January 26, 2004

Chapel

So yeah... I am pretty sure that today's chapel message has to be down there with some of my worse chapel experiences. Granted, before we go any further, I will point out that I think the speaker has a good heart and had every good intention in her talk this morning. That said, I didn't think it was worthy of my hearing in a mandatory chapel.

The message itself was on an attitude of worship, and had all of the depths of a puddle... and not the knee-deep variety that you find on LeTourneau sidewalks. While doctrinally sound, there was very little biblical reference save one verse. In fact, there was a reference to the Student Handbook and to the LeTourneau University Catalogue before we even got to the scripture.

The key verse itself was Isaiah 61:3... and actually she started at verse 1 and read about half of that before hopping to verse 3, completely wrenching it out of context and skipping over verse 2.

To go back to the source:

"The Spirit of the Sovereign LORD is on me, because the LORD has anointed me to preach good news to the poor. He has sent me to bind up the brokenhearted, to proclaim freedom for the captives and release from darkness for the prisoners, to proclaim the year of the LORD's favor and the day of vengeance of our God, to comfort all who mourn, and provide for those who grieve in Zion- to bestow on them a crown of beauty instead of ashes, the oil of gladness instead of mourning, and a garment of praise instead of a spirit of despair. They will be called oaks of righteousness, a planting of the LORD for the display of his splendor."
Isaiah 61:1-3 (emphasis added)

Granted, while I can give the speaker credit for adhering fairly closely to the intended meaning of the text, I will point to the bolded text to note that the Day of the Lord is come in this text and while there is love and restoration for those who have been punished for their sins, there is also a subtle undertone of warning for those who would perpetuate their sin. This undertone is much less subtle when the passage is read in its place in the literary unit of Isaiah 56-66, but the core idea remains that this is a passage of restoration following repentance and God's justice. Let us not read this to be a "Get out of Jail Free."
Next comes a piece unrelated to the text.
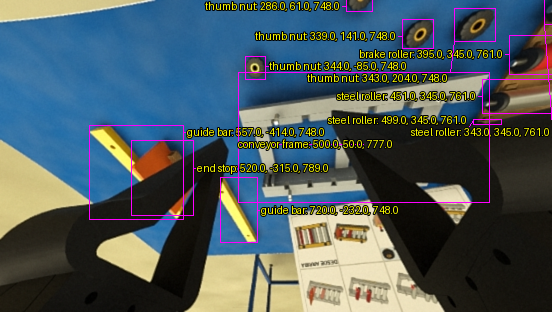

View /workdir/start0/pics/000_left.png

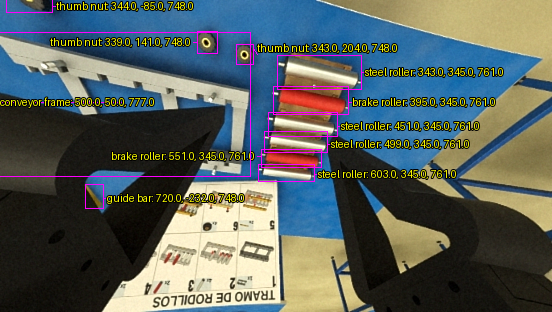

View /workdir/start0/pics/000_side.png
Other passages were wrenched out of context with even less care for the original message. Psalm 22:3, originally part of a prayer of despair on the part of David, becomes the embodiment of God blessing those who praise him. Even better is Job 38, which the speaker turned into an illustration of God's response to prayer when it should be God's wrathful challenge to Job.

The simple fact of the matter is that while the heart of the message was in the right place, the head was not. As the speaker charged through her scatter-brained diatribe of platitudes with all of the emotionally-laden diction and desperate pleading of the stereotypical Baptist minister at the altar call and with all of the solid basis and clear logic of a celebrity spokesman on an infomercial, I couldn't help but get irritated. These two points especially bothered me:

1) Worship is the act of us exchanging sad feelings for happy feelings
Plain and simple, worship is about God. God might see fit to bless us in living our lives to please him and, in fact, frequently does so. However, this doesn't take away the pure and simple fact that worship is to be focused on God and is all about God and to cheapen it into "The Great Exchange" is very distasteful to me.

2) LeTourneau sets standards to grow us in faith - hail LeTourneau
I'm not going to go into any great detail about this one, except that to note that the claim that LeTourneau policy has the spiritual growth of the students ahead of its other interests should smell funny and seem suspect to any who have attended this University for any length of time.

In the end, while I won't deny that the speaker's message was honest and from the heart, it was also simplistic and cheap. If we are going to have chapel speakers and mandate that students attend chapel and listen respectfully to them, we should also demand better than this... demand that they be worthy of a respectful hearing. Because honestly, I've heard better lessons in elementary Sunday School.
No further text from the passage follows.